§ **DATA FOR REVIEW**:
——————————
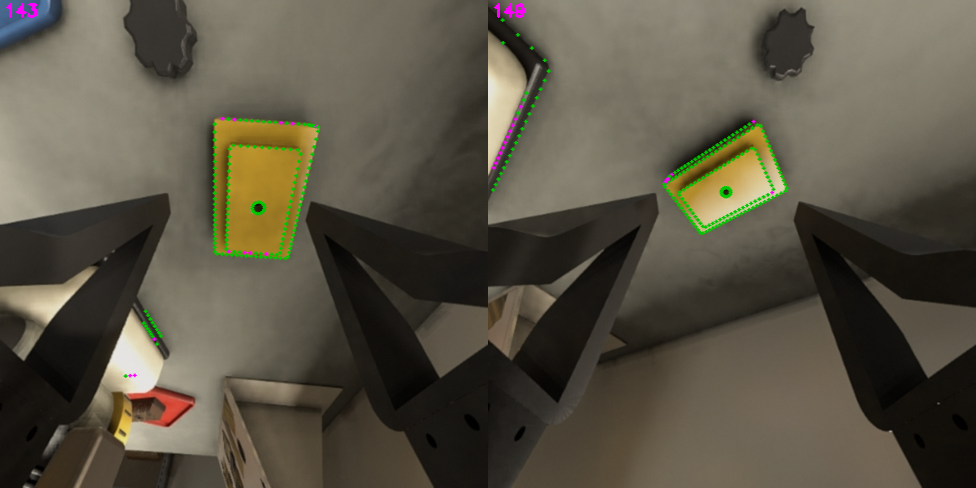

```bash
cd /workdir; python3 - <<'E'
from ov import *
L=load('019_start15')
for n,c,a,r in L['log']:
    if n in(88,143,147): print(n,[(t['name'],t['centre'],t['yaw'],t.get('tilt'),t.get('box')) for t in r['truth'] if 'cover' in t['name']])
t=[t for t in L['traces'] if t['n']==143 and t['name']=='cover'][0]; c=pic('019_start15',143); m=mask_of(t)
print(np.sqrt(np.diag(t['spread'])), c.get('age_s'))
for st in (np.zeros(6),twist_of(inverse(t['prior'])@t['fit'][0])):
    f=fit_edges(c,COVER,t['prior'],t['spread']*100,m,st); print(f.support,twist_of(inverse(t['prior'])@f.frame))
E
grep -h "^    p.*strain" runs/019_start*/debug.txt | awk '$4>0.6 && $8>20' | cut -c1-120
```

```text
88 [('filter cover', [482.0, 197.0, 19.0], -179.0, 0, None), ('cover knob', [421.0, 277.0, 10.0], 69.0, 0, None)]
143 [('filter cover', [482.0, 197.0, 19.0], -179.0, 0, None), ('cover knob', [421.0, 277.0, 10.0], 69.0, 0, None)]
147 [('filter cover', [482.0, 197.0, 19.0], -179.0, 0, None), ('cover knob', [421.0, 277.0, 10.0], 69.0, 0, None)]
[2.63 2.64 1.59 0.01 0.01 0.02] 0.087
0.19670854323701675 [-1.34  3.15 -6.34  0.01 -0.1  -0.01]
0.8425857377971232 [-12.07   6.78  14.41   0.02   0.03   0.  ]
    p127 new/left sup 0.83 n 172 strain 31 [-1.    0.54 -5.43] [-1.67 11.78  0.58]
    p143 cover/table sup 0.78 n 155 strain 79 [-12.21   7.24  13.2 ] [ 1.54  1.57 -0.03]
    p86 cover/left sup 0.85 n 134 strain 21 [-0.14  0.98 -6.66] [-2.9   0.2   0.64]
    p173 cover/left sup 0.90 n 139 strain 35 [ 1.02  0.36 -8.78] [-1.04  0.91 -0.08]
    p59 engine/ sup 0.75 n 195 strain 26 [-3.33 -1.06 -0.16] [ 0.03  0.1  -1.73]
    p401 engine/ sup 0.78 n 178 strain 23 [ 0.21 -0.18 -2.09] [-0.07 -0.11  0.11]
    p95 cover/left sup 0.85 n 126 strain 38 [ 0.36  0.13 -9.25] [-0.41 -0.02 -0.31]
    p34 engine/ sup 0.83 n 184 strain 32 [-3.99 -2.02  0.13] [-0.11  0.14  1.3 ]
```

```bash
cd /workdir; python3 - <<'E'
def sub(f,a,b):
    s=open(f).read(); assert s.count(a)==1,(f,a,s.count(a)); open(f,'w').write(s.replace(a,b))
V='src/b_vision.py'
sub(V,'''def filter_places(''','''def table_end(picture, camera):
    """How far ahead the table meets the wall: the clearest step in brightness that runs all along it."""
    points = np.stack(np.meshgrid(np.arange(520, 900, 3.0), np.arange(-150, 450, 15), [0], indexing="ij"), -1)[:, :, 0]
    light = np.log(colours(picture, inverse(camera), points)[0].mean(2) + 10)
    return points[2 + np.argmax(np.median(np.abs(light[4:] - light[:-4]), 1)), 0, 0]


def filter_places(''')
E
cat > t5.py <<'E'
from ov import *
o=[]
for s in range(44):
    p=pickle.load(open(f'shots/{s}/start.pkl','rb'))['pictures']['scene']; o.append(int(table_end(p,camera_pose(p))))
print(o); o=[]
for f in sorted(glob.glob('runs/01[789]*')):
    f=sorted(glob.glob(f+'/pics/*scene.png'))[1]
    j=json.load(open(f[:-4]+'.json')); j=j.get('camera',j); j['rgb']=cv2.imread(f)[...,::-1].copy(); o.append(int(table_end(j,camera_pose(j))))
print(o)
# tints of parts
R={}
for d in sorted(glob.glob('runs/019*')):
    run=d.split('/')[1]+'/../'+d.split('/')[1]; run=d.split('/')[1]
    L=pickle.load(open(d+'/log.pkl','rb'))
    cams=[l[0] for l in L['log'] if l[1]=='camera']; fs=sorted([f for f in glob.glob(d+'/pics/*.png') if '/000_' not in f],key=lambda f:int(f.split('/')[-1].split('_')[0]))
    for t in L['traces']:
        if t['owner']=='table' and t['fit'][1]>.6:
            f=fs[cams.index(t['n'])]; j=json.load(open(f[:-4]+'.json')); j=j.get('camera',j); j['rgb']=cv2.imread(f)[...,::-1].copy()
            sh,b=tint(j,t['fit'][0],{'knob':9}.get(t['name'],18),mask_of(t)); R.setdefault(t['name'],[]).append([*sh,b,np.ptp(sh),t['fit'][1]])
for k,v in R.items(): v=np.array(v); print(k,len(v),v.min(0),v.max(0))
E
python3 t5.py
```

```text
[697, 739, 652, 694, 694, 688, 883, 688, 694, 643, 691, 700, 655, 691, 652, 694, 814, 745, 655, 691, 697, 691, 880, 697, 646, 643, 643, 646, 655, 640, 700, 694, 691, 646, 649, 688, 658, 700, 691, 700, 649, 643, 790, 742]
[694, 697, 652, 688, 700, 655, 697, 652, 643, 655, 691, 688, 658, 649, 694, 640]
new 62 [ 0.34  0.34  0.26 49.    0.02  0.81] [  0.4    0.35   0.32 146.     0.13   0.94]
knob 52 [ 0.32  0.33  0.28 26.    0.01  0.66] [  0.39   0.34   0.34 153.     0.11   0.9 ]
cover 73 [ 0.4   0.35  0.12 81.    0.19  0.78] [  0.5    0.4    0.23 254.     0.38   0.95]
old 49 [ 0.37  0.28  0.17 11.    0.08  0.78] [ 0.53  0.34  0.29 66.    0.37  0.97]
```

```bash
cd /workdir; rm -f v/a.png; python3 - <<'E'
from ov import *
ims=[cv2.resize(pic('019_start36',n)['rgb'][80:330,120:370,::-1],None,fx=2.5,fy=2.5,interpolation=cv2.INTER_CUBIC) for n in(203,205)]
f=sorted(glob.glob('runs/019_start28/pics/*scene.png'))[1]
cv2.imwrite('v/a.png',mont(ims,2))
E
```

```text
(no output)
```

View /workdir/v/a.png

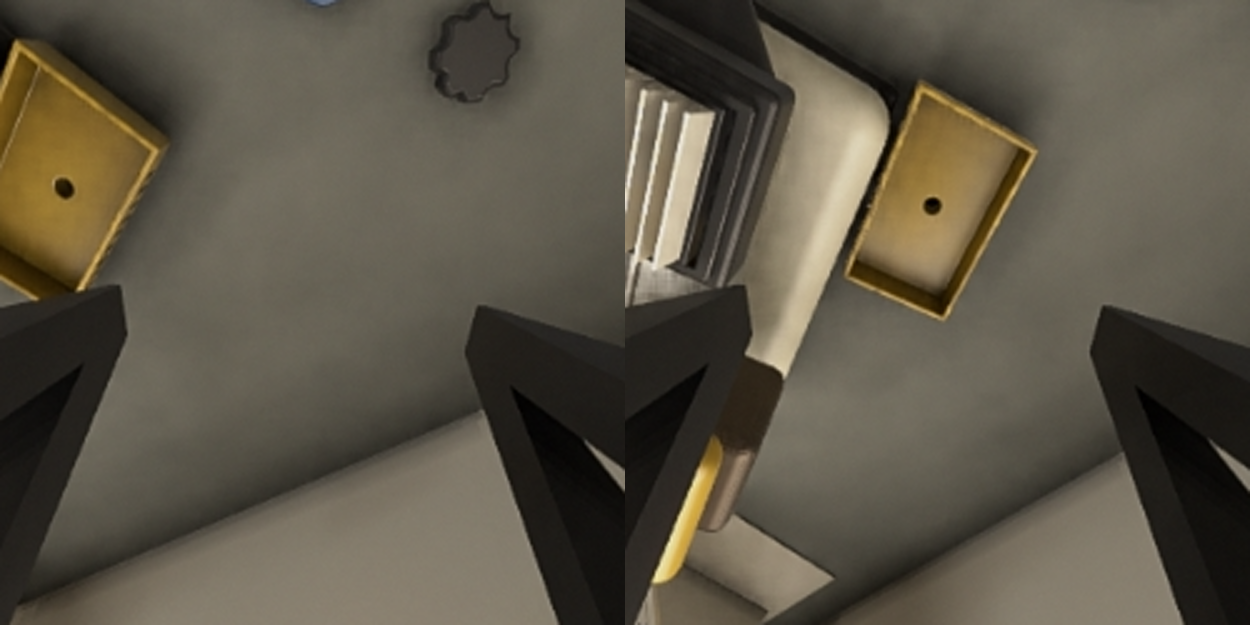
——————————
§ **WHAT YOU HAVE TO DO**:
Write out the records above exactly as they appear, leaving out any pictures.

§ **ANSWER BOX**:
```bash
cd /workdir; python3 - <<'E'
from ov import *
L=load('019_start15')
for n,c,a,r in L['log']:
    if n in(88,143,147): print(n,[(t['name'],t['centre'],t['yaw'],t.get('tilt'),t.get('box')) for t in r['truth'] if 'cover' in t['name']])
t=[t for t in L['traces'] if t['n']==143 and t['name']=='cover'][0]; c=pic('019_start15',143); m=mask_of(t)
print(np.sqrt(np.diag(t['spread'])), c.get('age_s'))
for st in (np.zeros(6),twist_of(inverse(t['prior'])@t['fit'][0])):
    f=fit_edges(c,COVER,t['prior'],t['spread']*100,m,st); print(f.support,twist_of(inverse(t['prior'])@f.frame))
E
grep -h "^    p.*strain" runs/019_start*/debug.txt | awk '$4>0.6 && $8>20' | cut -c1-120
```

```text
88 [('filter cover', [482.0, 197.0, 19.0], -179.0, 0, None), ('cover knob', [421.0, 277.0, 10.0], 69.0, 0, None)]
143 [('filter cover', [482.0, 197.0, 19.0], -179.0, 0, None), ('cover knob', [421.0, 277.0, 10.0], 69.0, 0, None)]
147 [('filter cover', [482.0, 197.0, 19.0], -179.0, 0, None), ('cover knob', [421.0, 277.0, 10.0], 69.0, 0, None)]
[2.63 2.64 1.59 0.01 0.01 0.02] 0.087
0.19670854323701675 [-1.34  3.15 -6.34  0.01 -0.1  -0.01]
0.8425857377971232 [-12.07   6.78  14.41   0.02   0.03   0.  ]
    p127 new/left sup 0.83 n 172 strain 31 [-1.    0.54 -5.43] [-1.67 11.78  0.58]
    p143 cover/table sup 0.78 n 155 strain 79 [-12.21   7.24  13.2 ] [ 1.54  1.57 -0.03]
    p86 cover/left sup 0.85 n 134 strain 21 [-0.14  0.98 -6.66] [-2.9   0.2   0.64]
    p173 cover/left sup 0.90 n 139 strain 35 [ 1.02  0.36 -8.78] [-1.04  0.91 -0.08]
    p59 engine/ sup 0.75 n 195 strain 26 [-3.33 -1.06 -0.16] [ 0.03  0.1  -1.73]
    p401 engine/ sup 0.78 n 178 strain 23 [ 0.21 -0.18 -2.09] [-0.07 -0.11  0.11]
    p95 cover/left sup 0.85 n 126 strain 38 [ 0.36  0.13 -9.25] [-0.41 -0.02 -0.31]
    p34 engine/ sup 0.83 n 184 strain 32 [-3.99 -2.02  0.13] [-0.11  0.14  1.3 ]
```

```bash
cd /workdir; python3 - <<'E'
def sub(f,a,b):
    s=open(f).read(); assert s.count(a)==1,(f,a,s.count(a)); open(f,'w').write(s.replace(a,b))
V='src/b_vision.py'
sub(V,'''def filter_places(''','''def table_end(picture, camera):
    """How far ahead the table meets the wall: the clearest step in brightness that runs all along it."""
    points = np.stack(np.meshgrid(np.arange(520, 900, 3.0), np.arange(-150, 450, 15), [0], indexing="ij"), -1)[:, :, 0]
    light = np.log(colours(picture, inverse(camera), points)[0].mean(2) + 10)
    return points[2 + np.argmax(np.median(np.abs(light[4:] - light[:-4]), 1)), 0, 0]


def filter_places(''')
E
cat > t5.py <<'E'
from ov import *
o=[]
for s in range(44):
    p=pickle.load(open(f'shots/{s}/start.pkl','rb'))['pictures']['scene']; o.append(int(table_end(p,camera_pose(p))))
print(o); o=[]
for f in sorted(glob.glob('runs/01[789]*')):
    f=sorted(glob.glob(f+'/pics/*scene.png'))[1]
    j=json.load(open(f[:-4]+'.json')); j=j.get('camera',j); j['rgb']=cv2.imread(f)[...,::-1].copy(); o.append(int(table_end(j,camera_pose(j))))
print(o)
# tints of parts
R={}
for d in sorted(glob.glob('runs/019*')):
    run=d.split('/')[1]+'/../'+d.split('/')[1]; run=d.split('/')[1]
    L=pickle.load(open(d+'/log.pkl','rb'))
    cams=[l[0] for l in L['log'] if l[1]=='camera']; fs=sorted([f for f in glob.glob(d+'/pics/*.png') if '/000_' not in f],key=lambda f:int(f.split('/')[-1].split('_')[0]))
    for t in L['traces']:
        if t['owner']=='table' and t['fit'][1]>.6:
            f=fs[cams.index(t['n'])]; j=json.load(open(f[:-4]+'.json')); j=j.get('camera',j); j['rgb']=cv2.imread(f)[...,::-1].copy()
            sh,b=tint(j,t['fit'][0],{'knob':9}.get(t['name'],18),mask_of(t)); R.setdefault(t['name'],[]).append([*sh,b,np.ptp(sh),t['fit'][1]])
for k,v in R.items(): v=np.array(v); print(k,len(v),v.min(0),v.max(0))
E
python3 t5.py
```

```text
[697, 739, 652, 694, 694, 688, 883, 688, 694, 643, 691, 700, 655, 691, 652, 694, 814, 745, 655, 691, 697, 691, 880, 697, 646, 643, 643, 646, 655, 640, 700, 694, 691, 646, 649, 688, 658, 700, 691, 700, 649, 643, 790, 742]
[694, 697, 652, 688, 700, 655, 697, 652, 643, 655, 691, 688, 658, 649, 694, 640]
new 62 [ 0.34  0.34  0.26 49.    0.02  0.81] [  0.4    0.35   0.32 146.     0.13   0.94]
knob 52 [ 0.32  0.33  0.28 26.    0.01  0.66] [  0.39   0.34   0.34 153.     0.11   0.9 ]
cover 73 [ 0.4   0.35  0.12 81.    0.19  0.78] [  0.5    0.4    0.23 254.     0.38   0.95]
old 49 [ 0.37  0.28  0.17 11.    0.08  0.78] [ 0.53  0.34  0.29 66.    0.37  0.97]
```

```bash
cd /workdir; rm -f v/a.png; python3 - <<'E'
from ov import *
ims=[cv2.resize(pic('019_start36',n)['rgb'][80:330,120:370,::-1],None,fx=2.5,fy=2.5,interpolation=cv2.INTER_CUBIC) for n in(203,205)]
f=sorted(glob.glob('runs/019_start28/pics/*scene.png'))[1]
cv2.imwrite('v/a.png',mont(ims,2))
E
```

```text
(no output)
```

View /workdir/v/a.png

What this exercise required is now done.